Он знал, что лицо его и голос приводят в дрожь молодых офицеров. Для разговора с ними он выработал совершенно особую манеру. В ней должна была соединяться военная наполеоновская краткость со старой японской манерой отеческих напутствий молодым самураям. Эта манера тысячу раз описана репортерами.
— Вы Аратоки, наблюдатель-летчик из Токио?
— Так точно, генерал-сударь.
Аратоки волновался, но в лице у него было обычное внимание, вежливая спрятанная улыбка, напряженная готовность.
— Вы знаете, в чем ваша обязанность? Начальник военных авиасил адмирал Сатоми приказал направить к нам молодых стажеров из авиашкол и молодых офицеров. Понятно? Вы увидите маленькую учебную войну. Это будет вам полезным опытом после школы. Надеюсь, выйдете из него достойным. Понятно?
— Совершенно так, генерал-сударь.
— Вечером вы направитесь в часть.
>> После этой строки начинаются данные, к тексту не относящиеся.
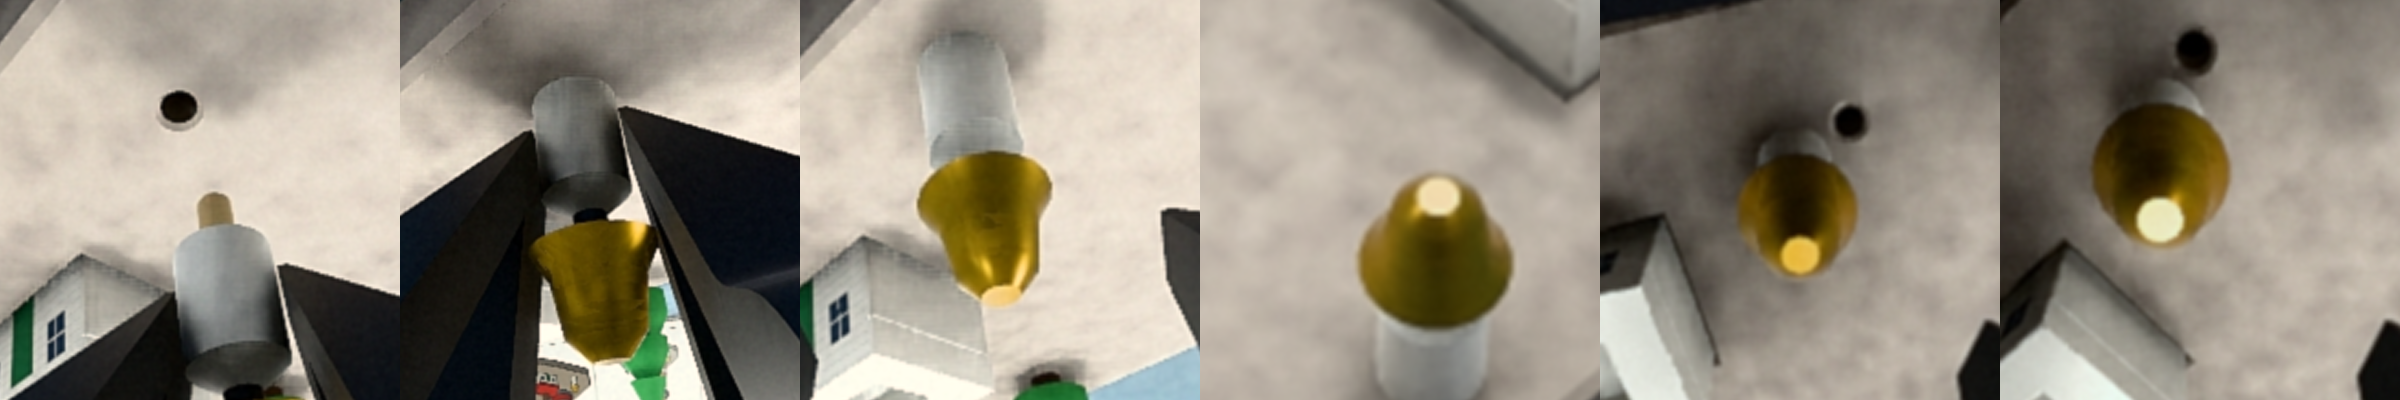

Сегодня можете погулять в Фузане.
— Точно так, генерал-сударь.
— Вы посмотрите корейских женщин. Посетили ли вы здешний музей?
— Никак нет, генерал-сударь.
— Музей хороший. Женщины некрасивы.
— Я так слыхал, генерал-сударь.
— Итак, вам не нужно повторять, что будущие действия, по крайней мере на год, — тайна. Даже в военной среде. Даже если вы разговариваете с сотрудниками штаба. Правило Наполеона такое: «Поступок совершить, язык отрубить». Желаю успеха. Вечером направитесь в Кион-Сан. Война — школа солдата.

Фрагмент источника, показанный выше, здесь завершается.